What is the function and structure of the ovaries?
The ovaries are a vital component of the female reproductive system, playing key roles in hormone production, egg storage, and ovulation. The cells that help perform organ-specific functions such as these, belong to a tissue layer called the parenchyma. However, these are not the only cell types present in the ovary; a vast array of cell types perform tasks unrelated to the ovaries’ primary function (1). These cells belong to a connective tissue layer known as the stroma.
The ovarian stroma contains general components (immune cells, blood vessels, nerves, and lymphatic vessels) and ovary-specific components (ovarian surface epithelium, tunica albuginea, intraovarian rete ovarii, hilar cells and ovarian stem cells). Five cell types have been identified (1), but none of these are the dominant ovary-specific cell type in the stroma (2). That honor goes to a group of fibroblast-like, spindle-shaped, interstitial cells (2), which are yet to be formally characterized. There is great interest in identifying and understanding the behaviour, morphology and function of these cells, as a subset produce collagen (2), which is a vital part of the extracellular matrix (ECM; the 3-D network of extracellular macromolecules responsible for structural support, cell adhesion, and cell motility).
Ovarian stromal cell transplantation: a promising therapeutic approach for ovarian diseases?

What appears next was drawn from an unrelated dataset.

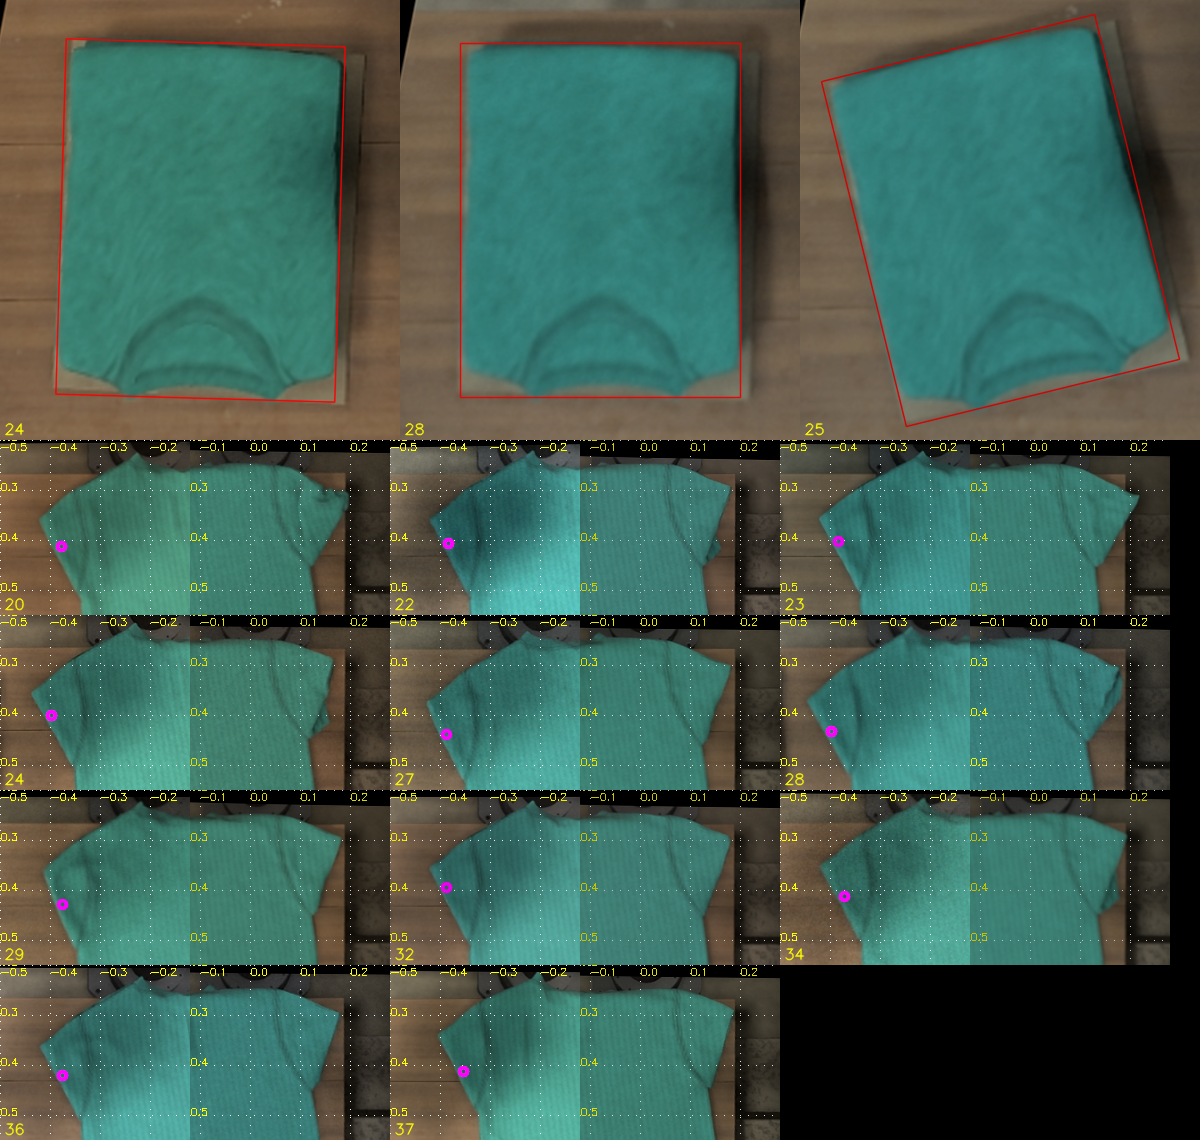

The link between collagen production, stromal cells, and the ECM is particularly interesting for ovarian research because ECM and cell adhesion molecules are downregulated in both epithelial ovarian cancer (3) and polycystic ovary syndrome (4). The transplantation of such fibroblast-like stromal cells (which are very similar in morphology to mesenchymal stem cells) could be a novel therapeutic strategy in the treatment of such diseases. Prof Amorim’s group, based in the Institute of Experimental and Clinical Research at the Université catholique de Louvain (Brussels, Belgium) are currently using Nanolive imaging to determine how human ovarian stromal cell populations behave in vitro, without fluorescently generated artefacts.
The growth of the cell population was followed for 20 hours. One image was captured every 5 mins using the 8×8 gridscan (field-of-view of ~760×760 µm) on Nanolive’s automated microscope, the CX-A, and the full dataset was then analyzed using EVE Analytics. Over the duration of the experiment, we observe the total dry mass increase by 153% (from 34 to 87 ng); a clear sign that the population is healthy and proliferative.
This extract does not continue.